Le dragon angolais

Publié le 7 septembre 2008 Lecture : 2 minutes.

Pour ceux qui, comme moi, ont « couvert » sur le terrain la guerre civile angolaise, connu Luanda sous la botte cubaine et crapahuté dans les maquis goulags du « warlord » Jonas Savimbi, les élections du 5 septembre, premières consultations démocratiques depuis l’indépendance, ont quelque chose d’historique et, au regard des ravages humains, psychologiques et économiques engendrés par un quart de siècle d’extrême violence, de miraculeux. Aussi ne m’attarderai-je point sur les dysfonctionnements, évidents, mais qui n’auront joué qu’à la marge d’un triomphe annoncé pour le parti au pouvoir, de ces législatives. L’essentiel est ailleurs : c’est bien à la naissance d’une vraie puissance africaine, à l’émergence d’un parrain régional enfin purgé de ses parasites intestinaux et des miasmes d’une décolonisation calamiteuse, que l’on assiste aujourd’hui. Au pouvoir depuis 29 ans, le président Dos Santos et son parti-État ont enfin compris que la légitimité issue de la lutte armée n’était pas un fonds de commerce inépuisable et qu’il leur fallait obtenir, sauf à être frappé du syndrome Mugabe, la seule qui vaille désormais : celle des urnes. Certes, le chef de l’État compte bien mettre à profit sa victoire pour briguer en 2009 un nouveau mandat. Mais l’Angola vient de si loin qu’on est presque tenté de lui pardonner cette entorse douloureuse au principe de bonne gouvernance.
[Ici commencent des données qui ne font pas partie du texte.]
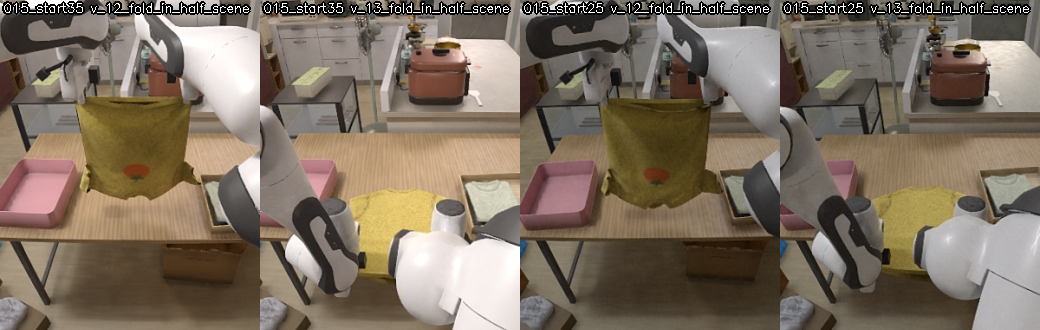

D’autant que pour les 17 millions d’Angolais l’important n’est pas là. Avec son économie dont la taille a quadruplé depuis la fin de la guerre en 2002, avec son taux de croissance phénoménal de 21 % en 2007, avec ses 250 millions de dollars quotidiens de profits pétroliers estimés, avec son rang de quatrième producteur mondial de diamants, le pays croule sous l’argent tout en étant, en termes de développement humain, le 36e du continent africain : les deux tiers de sa population vivent encore avec moins de 2 dollars par jour. Jusqu’ici, le Niagara des pétrodollars a surtout servi à trois choses. Construire des infrastructures, permettre au pouvoir de s’affranchir de toute pression extérieure en remboursant ses dettes, en se passant des bailleurs de fonds internationaux et en maîtrisant l’inflation. Et enrichir, via la corruption, une nomenklatura ostentatoire, courtisée avec zèle par les majors du pétrole et au nationalisme ombrageux. Pendant la campagne électorale, José Eduardo Dos Santos a énormément promis en termes de redistribution de la manne. Dans les « musseques », ces bidonvilles qui jouxtent les enclaves rutilantes de l’or noir, on attend de voir pour le croire.